The age of the ancient work of art was determined through a new technique in which 27 mud wasp nests, collected from over and under 16 similar paintings, were radiocarbon dated.

The research by a team from the University of Melbourne confirmed the painting is between 17,500 and 17,100 years old.

“This makes the painting Australia’s oldest known in-situ painting,” said postdoctoral researcher Dr Damien Finch, who pioneered the new radiocarbon technique.

“This is a significant find as through these initial estimates we can understand something of the world these ancient artists lived in.

The line painting of the kangaroo, which is about 2 metres in length, was painted on the sloping ceiling of a rock shelter on the Unghango clan estate in Balanggarra country, above the Drysdale River in the northeastern Kimberley region of Western Australia.

It is just one image among many in the region’s “galleries” of rock paintings, which researchers believe were repeatedly painted over by generations of artists, for millennia.

Earlier researchers looked at the stylistic features of the paintings and the order in which they were painted when they overlapped, and were able to work out from there that the oldest style of painting is what’s known as the Irregular Infill Animal or the Naturalistic period, which often features life-size animals.

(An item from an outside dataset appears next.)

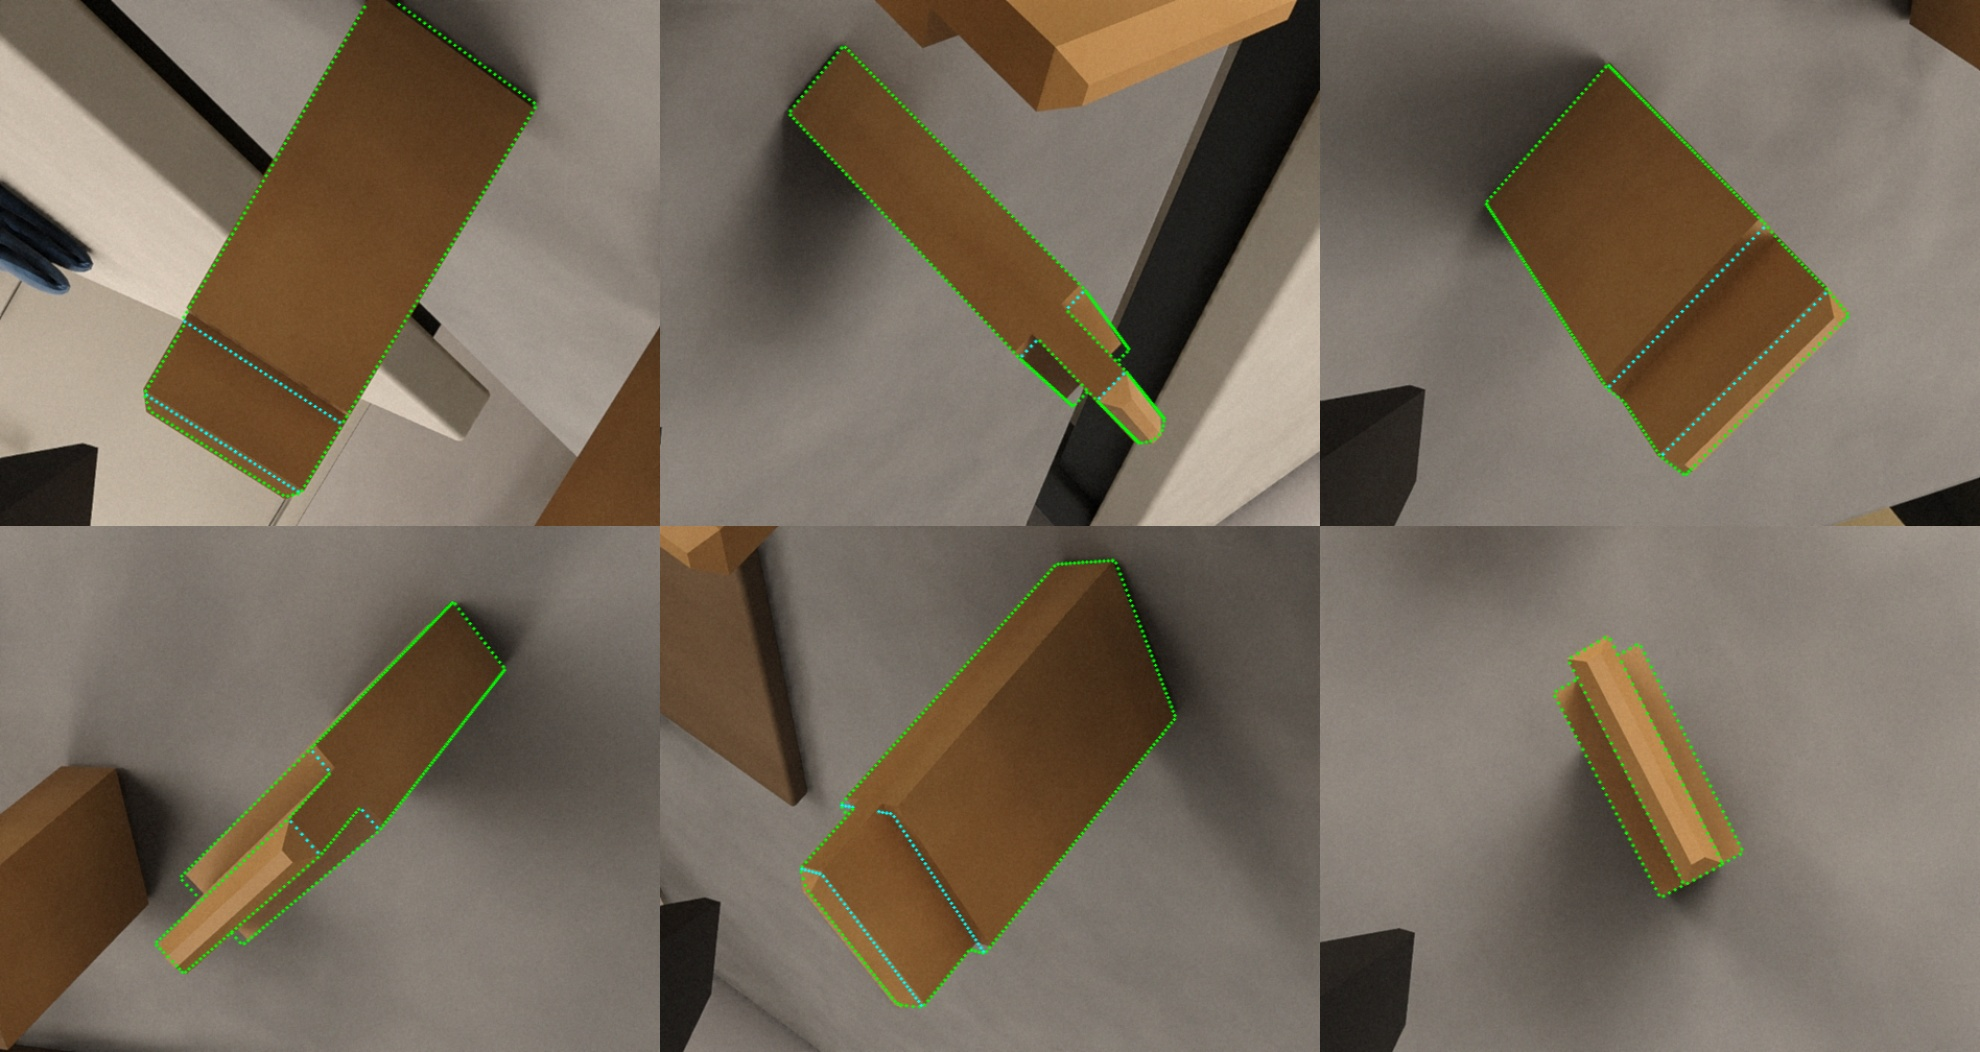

This kangaroo is a typical example of paintings in this style.

Dr Finch said it was rare to find mud wasp nests both overlying and underlying a single painting.

For this painting, researchers were able to sample both types to establish the minimum and maximum age for the artwork.

“We radiocarbon dated three wasp nests underlying the painting and three nests built over it to determine, confidently, that the painting is between 17,500 and 17,100 years old – most likely 17,300 years old,” he said.

“This is a significant find as through these initial estimates we can understand something of the world these ancient artists lived in.

“We can never know what was in the mind of the artist when he/she painted this piece of work more than 600 generations ago, but we do know that the Naturalistic period extended back into the last Ice Age, so the environment was cooler and dryer than today.”

Dr Sven Ouzman, from the University of Western Australia and one of the project’s chief investigators, said the rock painting would unlock further understanding of indigenous cultural history.

“This iconic kangaroo image is visually similar to rock paintings from islands in southeast Asia dated to more than 40,000 years ago, suggesting a cultural link – and hinting at still older rock art in Australia,” Dr Ouzman said.

Cissy Gore-Birch, chair of the Balanggarra Aboriginal Corporation, said: “It’s important that indigenous knowledge and stories are not lost and continue to be shared for generations to come.”

“The dating of this oldest known painting in an Australian rock shelter holds a great deal of significance for Aboriginal people and Australians and is an important part of Australia’s history.”

The next step for the researchers, who are aiming to develop a time scale for Aboriginal rock art in the Kimberley region, is to date further wasp nests in relation to this and other styles of Kimberley rock art to establish, more accurately, when each art period began and ended.

The research is published in the journal Nature Human Behaviour.